И все отменного здоровья! Если кого боль и настигнет, то мягкая, мудрая, добрая, знающая меру, щадящая душу, подобно ангелам Боттичелли, что пальцами бережно людям глаза закрывают (не то что наш, озлясь сдирающий без удержу с души и тела красоту). Легкий ветерок с моря прилетает в город, вкус соли, будто горькую монету, оставляя на губах, остужая лихорадку жизни, а в небе над городом днем и ночью горят огни — кажется, там всегда стоят ясные и тихие сумерки, радуя глаз зрелищем вечной зари, которая никогда не гаснет. Потому жить хочется в полную силу. И кто бы туда ни приехал, всяк будет радушно встречен на воде, в залитом огнями порту, у Золотых ворот…
Вот так, Александр Чеславович, отвечаю я моему Игнатьеву, когда он начинает выспрашивать, почему аккурат в этом городе мы должны поселиться.
А он только смеется: Иван Григорьевич, да ведь такого города нет на свете. Я ему поддакиваю: ты прав. Возможно, и нет. Но кто знает, не попадем ли мы все в такой город после смерти».
«А как же называется этот город?» — спрашиваю я советника Мелерса, уже не скрывая улыбки.
Советник Мелерс наклоняет голову и дружелюбно смеется: «Да как он может называться! Только избранным известно его название. А сам он точно тот туман, что на рассвете занавеси развешивает над морем, мы же проницающий мглу свет принимаем за образ далекого порта, что светит, будто, ни дать ни взять, какой-то солнечный Ерушалаим».
В глазах советника Мелерса пляшут незлобивые вспышки иронии — наверное, ему когда-то случилось заметить, как я смотрю на темные фотографии домов, башен и ворот далекого города, которые панна Эстер расставила на буфете, и поэтому теперь он рассказывает мне про порт на северном море, куда после путешествия на Байкал якобы собирается, — а мне так горько становится на душе, что сейчас нам предстоит распрощаться и, быть может — как знать, — навсегда.
«А панна Эстер уехала», — говорю я, чтобы сменить тему.
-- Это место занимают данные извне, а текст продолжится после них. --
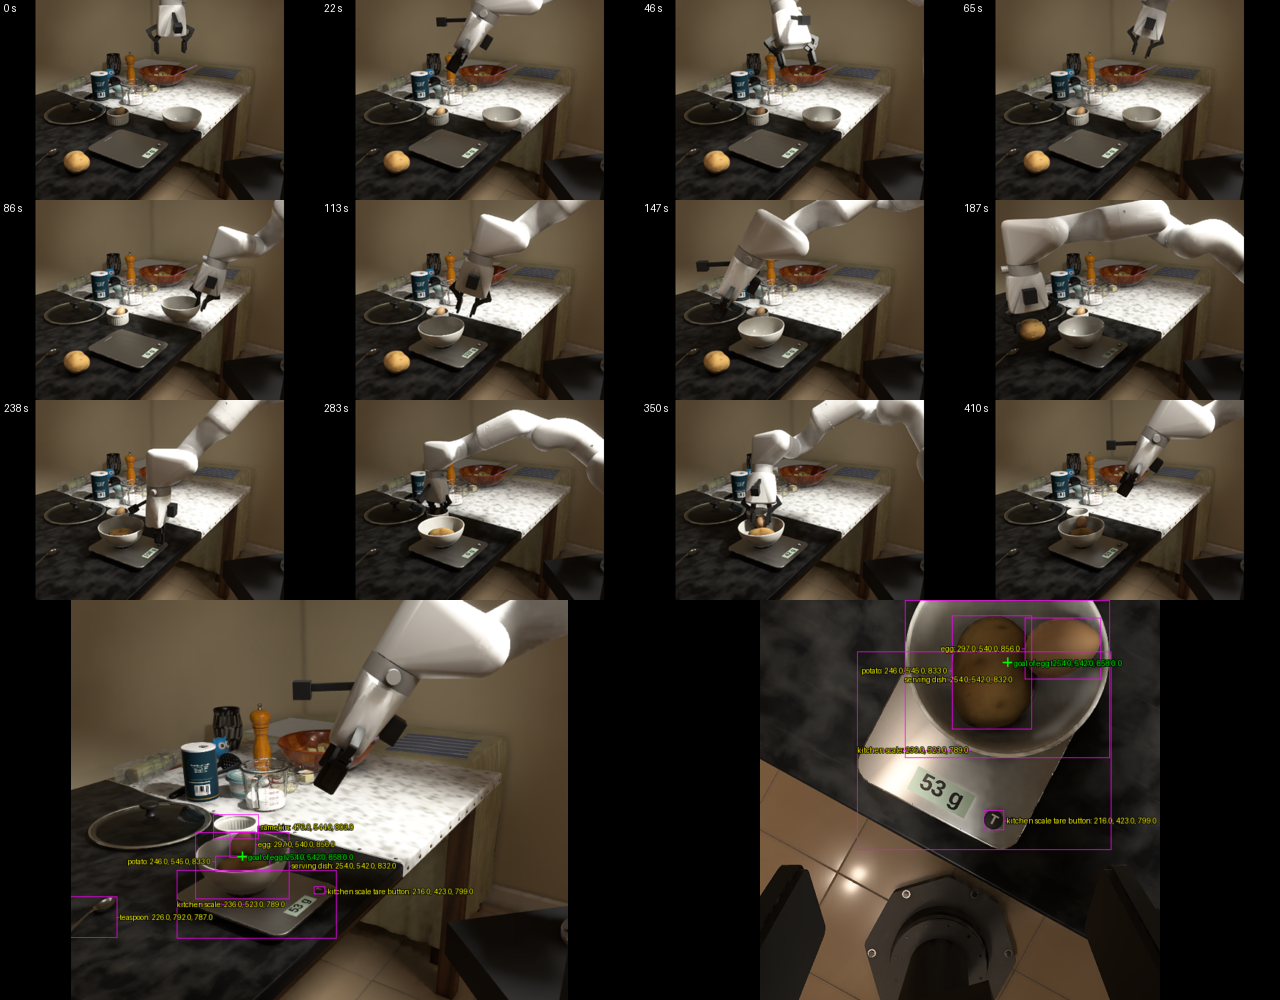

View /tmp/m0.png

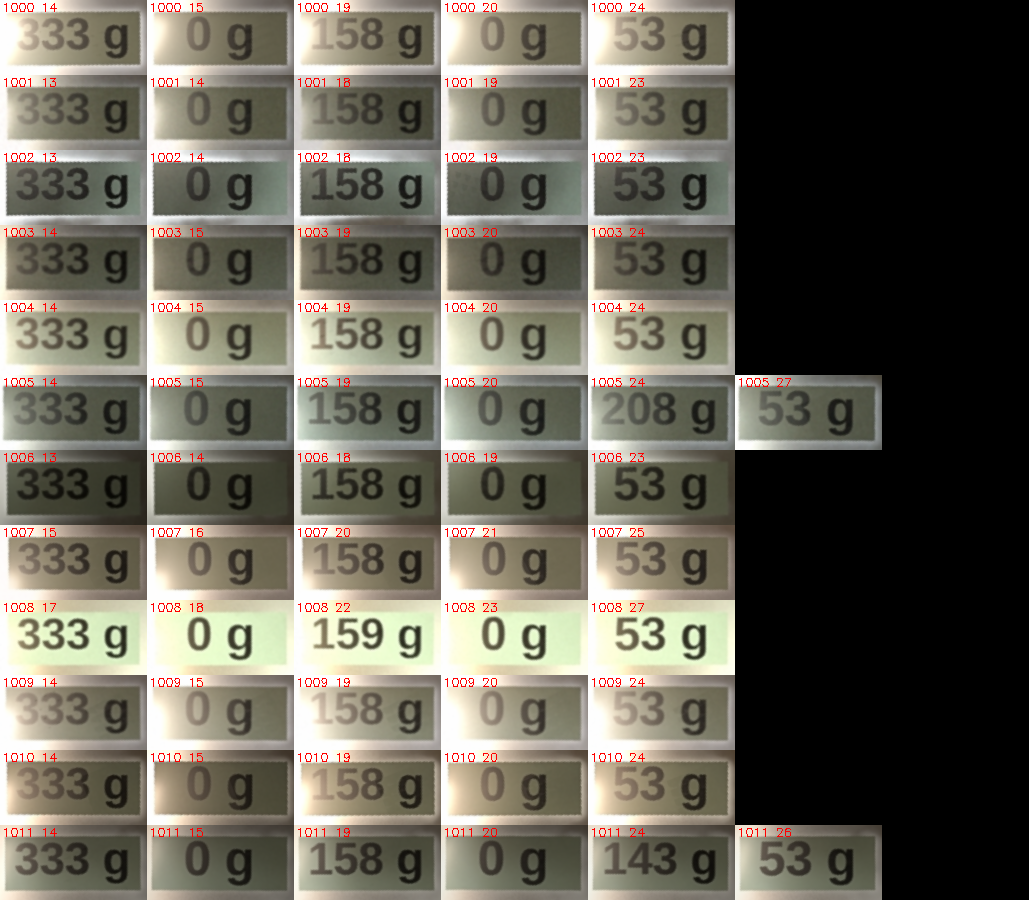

Советник Мелерс поднимает брови: «Уехала? Красивая очень была и умная, а такое не часто встретишь. И куда же она уехала?» — «В Вену, а потом дальше. Счастье свое искать». — «Не грустите, Александр Чеславович, — советник Мелерс гладит меня по плечу. — Кто знает, может, вам суждено еще встретиться».
Ах, этот советник Мелерс! Одержимый желанием изведать тайны Вселенной, душою устремлен в мрачные глубины Байкала, где надеется отыскать неизвестные существа, которые, будто священные саламандры ни в грош не ставя нерушимый порядок мира, в огне и воде предпочитают жить, — а сколько же тепла в его словах! И взгляд мудрый — в веселых глазах, глядящих на меня, когда мы сидим с ним вот так в гостиной на втором этаже дома на Розбрате, сверкает холодная искорка, как крохотный осколок разбитого зеркала, в котором отражен печальный лик мира.
А в гостиной вокруг нас пустые шкафы. Там, где лежали раковины, минералы и каменные цветы, золотится свежая пыль. Ящики, выдвинутые из шкафов, похожи на ниши в катакомбах Рима, из которых вынесли мощи святых мучениц и мучеников. Под потолком, по углам первые пауки начинают кропотливо ткать свои сети, но советник Мелерс только улыбается. Самовар на столе шумит, вишневое варенье к чаю очень вкусное, и, наверно, нескоро еще мне доведется такое попробовать.
До отхода поезда оставалось еще несколько часов.
Все уже было решено. Мы покидали Варшаву.
На полу стояли открытые кофры, чемоданы и сундуки.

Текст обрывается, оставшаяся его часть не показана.